Another weapon about to be unleashed by the easyJet chairman is much more sophisticated than the "we'll-get-you-there-more-cheaply" message that is the basic pitch of all no-frills airlines. Chapter one of the marketing handbook of traditional aviation in Europe amounts to "work out who the business travellers are, then write the rules to exclude them from the cheapest fares". Within weeks, travellers will be able to key their travel plans into an easyValue website. These will multiply and go forth unto the reservations systems of airlines and agents. The traveller will be urged, where appropriate, to buy two cheap return tickets and throw away the unused halves – a move that undermines the yield-management techniques by which every airline seeks to maximise the earnings from every seat.

Next week I shall fly off on holiday, travelling down the Rhine. The outbound flight, from Heathrow to Basel, is theoretically free – I "bought" it with BA frequent-flyer miles. But the "taxes, fees and charges" that the airline applies amount to more than the total cost of the homebound journey on Ryanair from Frankfurt to Stansted.

British travellers enjoy far more options for low-cost flying than any Continental country. BA, as the UK's biggest airline, has taken plenty of knocks from the new boys. But BA is already well into a programme of controlled contraction, and is pumping hundreds of millions into enhancing its product to distance itself from the low-cost operators. Other European airlines have been more seriously wounded. Even Eurostar has said that Ryanair's new service between Stansted in Essex and Charleroi in Belgium is damaging sales between Waterloo and Brussels. The airline that flies to places to which you didn't know you wanted to go has fares low enough to persuade 9 million people to use it this year, but high enough to earn it £6 profit per passenger.

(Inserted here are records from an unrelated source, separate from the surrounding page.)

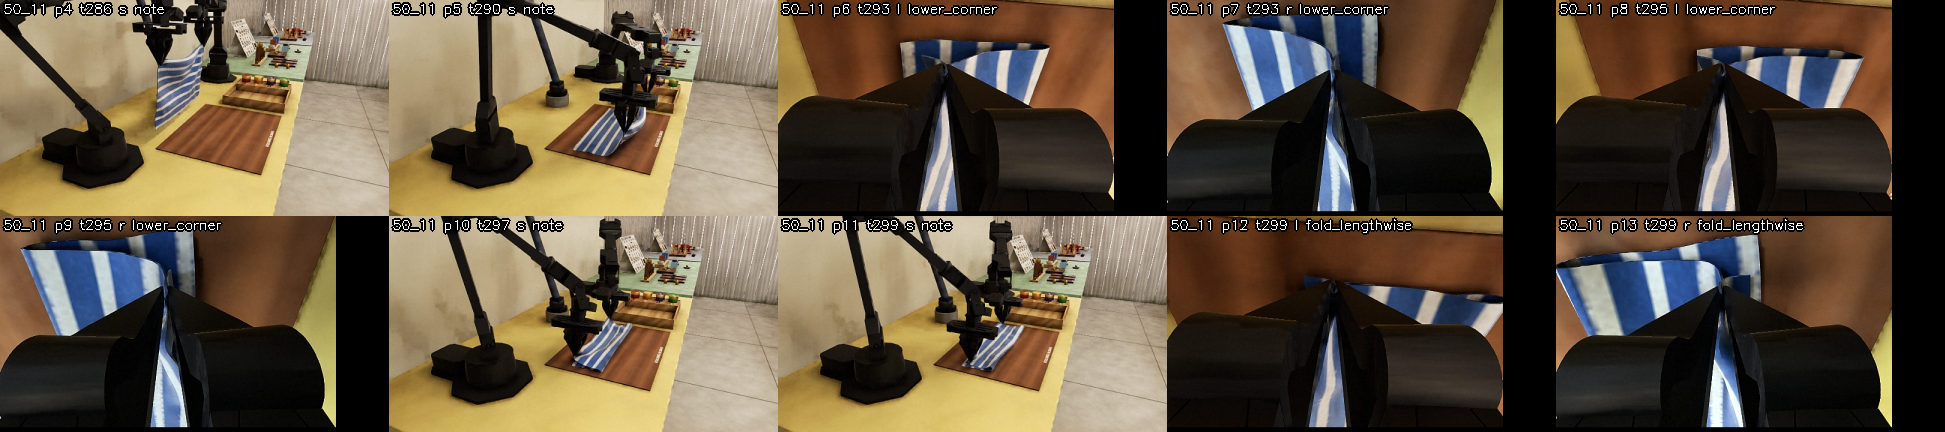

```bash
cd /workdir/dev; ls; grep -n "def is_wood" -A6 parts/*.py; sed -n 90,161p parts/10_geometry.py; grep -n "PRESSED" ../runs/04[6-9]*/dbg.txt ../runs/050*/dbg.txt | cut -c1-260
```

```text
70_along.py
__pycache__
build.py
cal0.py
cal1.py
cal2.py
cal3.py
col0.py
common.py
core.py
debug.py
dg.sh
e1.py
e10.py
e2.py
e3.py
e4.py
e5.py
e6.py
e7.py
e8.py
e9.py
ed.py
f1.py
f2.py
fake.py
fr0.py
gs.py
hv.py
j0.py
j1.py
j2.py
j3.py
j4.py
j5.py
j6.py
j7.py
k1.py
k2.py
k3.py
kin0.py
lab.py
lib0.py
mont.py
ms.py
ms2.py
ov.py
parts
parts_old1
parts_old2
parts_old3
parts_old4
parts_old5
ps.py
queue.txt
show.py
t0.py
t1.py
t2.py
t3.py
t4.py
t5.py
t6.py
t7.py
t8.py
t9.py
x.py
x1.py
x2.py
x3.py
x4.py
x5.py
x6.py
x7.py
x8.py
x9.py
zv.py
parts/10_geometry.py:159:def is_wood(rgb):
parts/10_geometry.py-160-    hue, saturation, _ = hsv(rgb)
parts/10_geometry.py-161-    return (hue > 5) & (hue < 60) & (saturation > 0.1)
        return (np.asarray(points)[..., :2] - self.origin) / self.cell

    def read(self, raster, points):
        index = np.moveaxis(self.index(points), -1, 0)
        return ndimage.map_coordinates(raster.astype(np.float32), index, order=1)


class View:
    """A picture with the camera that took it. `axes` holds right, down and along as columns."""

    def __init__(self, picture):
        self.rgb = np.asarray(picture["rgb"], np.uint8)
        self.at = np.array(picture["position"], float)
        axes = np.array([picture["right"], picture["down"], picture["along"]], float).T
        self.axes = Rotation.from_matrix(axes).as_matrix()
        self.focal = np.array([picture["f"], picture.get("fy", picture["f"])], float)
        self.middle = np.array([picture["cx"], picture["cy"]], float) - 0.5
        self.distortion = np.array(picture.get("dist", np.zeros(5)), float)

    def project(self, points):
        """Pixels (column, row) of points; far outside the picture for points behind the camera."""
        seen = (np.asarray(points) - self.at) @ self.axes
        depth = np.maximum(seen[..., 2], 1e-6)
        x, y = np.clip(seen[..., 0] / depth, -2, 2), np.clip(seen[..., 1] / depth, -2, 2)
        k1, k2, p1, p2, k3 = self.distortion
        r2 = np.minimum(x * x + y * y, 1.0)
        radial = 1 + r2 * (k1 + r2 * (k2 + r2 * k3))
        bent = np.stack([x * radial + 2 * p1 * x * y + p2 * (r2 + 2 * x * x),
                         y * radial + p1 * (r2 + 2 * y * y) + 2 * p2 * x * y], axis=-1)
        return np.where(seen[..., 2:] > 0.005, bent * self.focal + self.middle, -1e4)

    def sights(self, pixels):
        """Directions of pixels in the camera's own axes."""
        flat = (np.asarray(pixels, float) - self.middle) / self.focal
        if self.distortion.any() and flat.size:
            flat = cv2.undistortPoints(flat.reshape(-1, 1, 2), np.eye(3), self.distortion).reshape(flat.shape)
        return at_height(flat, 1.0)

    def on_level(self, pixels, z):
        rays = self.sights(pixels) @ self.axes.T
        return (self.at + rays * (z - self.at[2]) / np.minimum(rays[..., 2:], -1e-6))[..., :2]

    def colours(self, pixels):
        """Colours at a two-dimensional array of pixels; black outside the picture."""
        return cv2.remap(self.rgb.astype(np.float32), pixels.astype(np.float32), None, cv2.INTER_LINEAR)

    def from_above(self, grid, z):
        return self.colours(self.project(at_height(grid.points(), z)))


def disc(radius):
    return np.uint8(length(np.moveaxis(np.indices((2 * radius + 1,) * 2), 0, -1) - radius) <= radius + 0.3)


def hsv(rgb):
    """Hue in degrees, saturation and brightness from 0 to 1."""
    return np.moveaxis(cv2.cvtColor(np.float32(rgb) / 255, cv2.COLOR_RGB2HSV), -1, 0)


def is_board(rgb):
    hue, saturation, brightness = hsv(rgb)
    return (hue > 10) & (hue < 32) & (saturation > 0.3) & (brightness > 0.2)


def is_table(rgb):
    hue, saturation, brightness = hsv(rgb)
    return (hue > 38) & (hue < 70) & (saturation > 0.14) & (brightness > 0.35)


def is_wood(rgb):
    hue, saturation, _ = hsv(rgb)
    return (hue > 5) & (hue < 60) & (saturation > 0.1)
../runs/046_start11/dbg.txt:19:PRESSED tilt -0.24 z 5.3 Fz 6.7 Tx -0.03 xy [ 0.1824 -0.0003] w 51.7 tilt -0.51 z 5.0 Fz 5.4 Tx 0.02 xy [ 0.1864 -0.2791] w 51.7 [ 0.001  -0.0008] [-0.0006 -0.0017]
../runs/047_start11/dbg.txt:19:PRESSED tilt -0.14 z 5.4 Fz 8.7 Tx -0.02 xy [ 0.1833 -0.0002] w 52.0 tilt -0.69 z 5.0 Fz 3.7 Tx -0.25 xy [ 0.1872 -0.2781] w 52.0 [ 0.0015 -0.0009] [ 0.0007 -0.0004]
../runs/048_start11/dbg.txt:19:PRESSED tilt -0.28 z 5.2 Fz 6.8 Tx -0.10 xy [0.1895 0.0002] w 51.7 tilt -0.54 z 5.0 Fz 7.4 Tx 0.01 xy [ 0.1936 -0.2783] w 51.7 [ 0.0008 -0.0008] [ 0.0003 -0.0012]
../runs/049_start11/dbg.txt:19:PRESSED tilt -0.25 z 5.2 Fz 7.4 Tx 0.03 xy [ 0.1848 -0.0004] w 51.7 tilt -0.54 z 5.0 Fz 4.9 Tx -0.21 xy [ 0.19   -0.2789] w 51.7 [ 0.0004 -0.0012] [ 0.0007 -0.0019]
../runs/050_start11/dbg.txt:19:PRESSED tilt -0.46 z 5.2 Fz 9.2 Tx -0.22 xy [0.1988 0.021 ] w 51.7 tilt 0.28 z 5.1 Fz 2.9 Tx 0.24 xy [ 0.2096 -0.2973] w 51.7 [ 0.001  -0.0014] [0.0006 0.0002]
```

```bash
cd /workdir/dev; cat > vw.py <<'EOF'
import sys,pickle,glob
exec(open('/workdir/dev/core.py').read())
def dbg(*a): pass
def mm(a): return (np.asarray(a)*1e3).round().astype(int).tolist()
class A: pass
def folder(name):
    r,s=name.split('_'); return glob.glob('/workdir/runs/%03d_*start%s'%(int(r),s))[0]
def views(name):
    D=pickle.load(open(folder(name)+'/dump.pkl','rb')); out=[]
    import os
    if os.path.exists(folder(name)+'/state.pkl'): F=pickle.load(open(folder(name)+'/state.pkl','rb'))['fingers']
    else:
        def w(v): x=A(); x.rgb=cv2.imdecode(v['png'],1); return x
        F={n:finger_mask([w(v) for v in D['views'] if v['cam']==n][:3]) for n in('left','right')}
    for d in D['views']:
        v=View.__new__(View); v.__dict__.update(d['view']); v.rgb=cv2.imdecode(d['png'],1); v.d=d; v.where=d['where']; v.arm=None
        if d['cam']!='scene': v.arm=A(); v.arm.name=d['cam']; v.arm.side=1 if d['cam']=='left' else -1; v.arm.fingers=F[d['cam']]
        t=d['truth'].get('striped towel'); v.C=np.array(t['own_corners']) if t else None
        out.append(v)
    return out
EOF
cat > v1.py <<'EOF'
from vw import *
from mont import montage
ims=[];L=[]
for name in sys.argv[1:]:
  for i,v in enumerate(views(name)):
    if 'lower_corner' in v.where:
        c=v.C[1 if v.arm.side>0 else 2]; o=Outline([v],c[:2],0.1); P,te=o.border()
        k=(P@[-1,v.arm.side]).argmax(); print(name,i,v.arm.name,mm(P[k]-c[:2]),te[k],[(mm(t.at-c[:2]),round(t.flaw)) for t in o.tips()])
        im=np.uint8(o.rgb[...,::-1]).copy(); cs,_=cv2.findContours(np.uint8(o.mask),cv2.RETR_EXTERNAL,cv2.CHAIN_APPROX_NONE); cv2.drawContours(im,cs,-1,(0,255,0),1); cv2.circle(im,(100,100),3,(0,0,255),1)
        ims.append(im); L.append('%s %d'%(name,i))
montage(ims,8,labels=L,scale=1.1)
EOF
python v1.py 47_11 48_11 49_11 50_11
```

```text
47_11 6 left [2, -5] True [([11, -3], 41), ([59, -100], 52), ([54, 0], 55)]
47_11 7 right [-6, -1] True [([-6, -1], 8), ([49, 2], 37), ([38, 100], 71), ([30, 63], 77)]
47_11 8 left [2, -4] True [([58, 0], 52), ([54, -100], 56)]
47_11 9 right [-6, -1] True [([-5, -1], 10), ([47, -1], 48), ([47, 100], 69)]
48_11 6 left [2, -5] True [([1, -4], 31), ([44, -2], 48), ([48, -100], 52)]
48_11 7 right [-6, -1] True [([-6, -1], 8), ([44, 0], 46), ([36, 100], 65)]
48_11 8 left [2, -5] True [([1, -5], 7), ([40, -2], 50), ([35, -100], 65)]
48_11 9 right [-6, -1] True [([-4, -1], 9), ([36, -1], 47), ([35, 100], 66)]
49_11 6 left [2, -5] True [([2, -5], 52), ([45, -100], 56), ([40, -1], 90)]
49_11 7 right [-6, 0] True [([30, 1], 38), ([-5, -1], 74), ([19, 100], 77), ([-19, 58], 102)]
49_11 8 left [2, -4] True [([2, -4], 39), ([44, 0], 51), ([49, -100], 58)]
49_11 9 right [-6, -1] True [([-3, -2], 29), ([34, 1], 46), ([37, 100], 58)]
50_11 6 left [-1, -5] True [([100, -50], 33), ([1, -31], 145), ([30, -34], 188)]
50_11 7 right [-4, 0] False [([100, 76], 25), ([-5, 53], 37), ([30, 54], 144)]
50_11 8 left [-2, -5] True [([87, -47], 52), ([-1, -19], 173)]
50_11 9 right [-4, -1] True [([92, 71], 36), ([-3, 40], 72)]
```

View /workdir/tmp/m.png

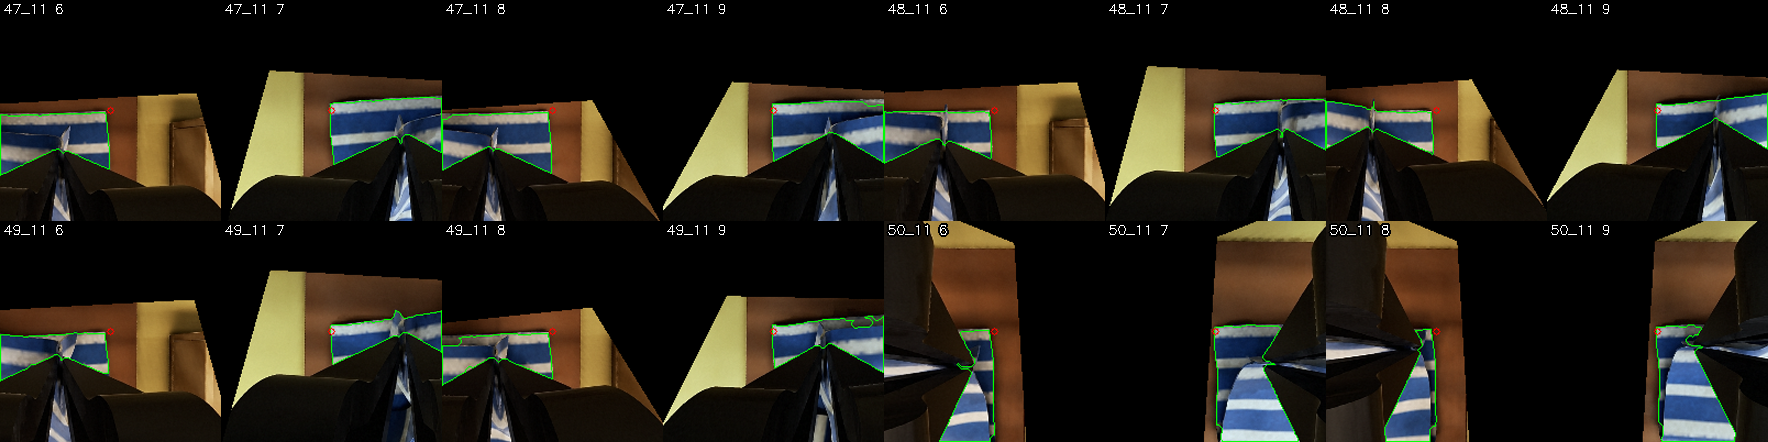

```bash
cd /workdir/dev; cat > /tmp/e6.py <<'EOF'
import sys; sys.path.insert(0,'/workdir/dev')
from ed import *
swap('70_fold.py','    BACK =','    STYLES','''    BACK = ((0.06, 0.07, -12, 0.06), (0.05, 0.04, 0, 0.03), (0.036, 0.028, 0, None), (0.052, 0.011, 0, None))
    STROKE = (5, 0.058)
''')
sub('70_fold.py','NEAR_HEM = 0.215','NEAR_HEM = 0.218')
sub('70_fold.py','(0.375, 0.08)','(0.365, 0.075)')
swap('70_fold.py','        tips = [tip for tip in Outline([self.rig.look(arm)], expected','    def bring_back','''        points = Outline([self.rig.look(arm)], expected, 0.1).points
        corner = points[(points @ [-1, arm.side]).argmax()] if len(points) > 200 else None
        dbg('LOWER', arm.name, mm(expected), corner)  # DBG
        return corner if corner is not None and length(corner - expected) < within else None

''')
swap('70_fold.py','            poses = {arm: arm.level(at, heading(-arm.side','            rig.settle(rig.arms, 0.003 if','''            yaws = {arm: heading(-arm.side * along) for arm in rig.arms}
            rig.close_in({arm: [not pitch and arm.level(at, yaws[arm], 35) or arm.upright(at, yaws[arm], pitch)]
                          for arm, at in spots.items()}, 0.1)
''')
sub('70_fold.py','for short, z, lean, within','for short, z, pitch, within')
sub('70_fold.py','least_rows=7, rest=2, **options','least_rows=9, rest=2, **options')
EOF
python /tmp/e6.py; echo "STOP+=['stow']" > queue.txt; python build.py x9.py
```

The only losers are the airlines that have been taking us all for a ride for far too long, right? No. Ask the loyal customers of KLM uk, which built up an excellent Anglo-Scottish network in the days when no-one else wanted to fly from Stansted. Competition from Go, easyJet and Ryanair crippled the airline. All flights to Scotland were scrapped, and KLM uk's new no-frills identity, Buzz, is just a shadow of the former route network.

The biggest concern, though, is the air – its quality, the noise transmitted through it, and the increasing crowds of aircraft trying to fly through it. Britain taxes most things, but not aviation fuel, which is one reason the airlines can afford to slug it out in the skies between Edinburgh and Dublin. The residents of those cities, plus the people who live around Stansted and Luton, are unlikely to welcome yet more flights.

There is plenty for Mr Blair to digest while he is not enjoying Ryanair's non-existent free lunch.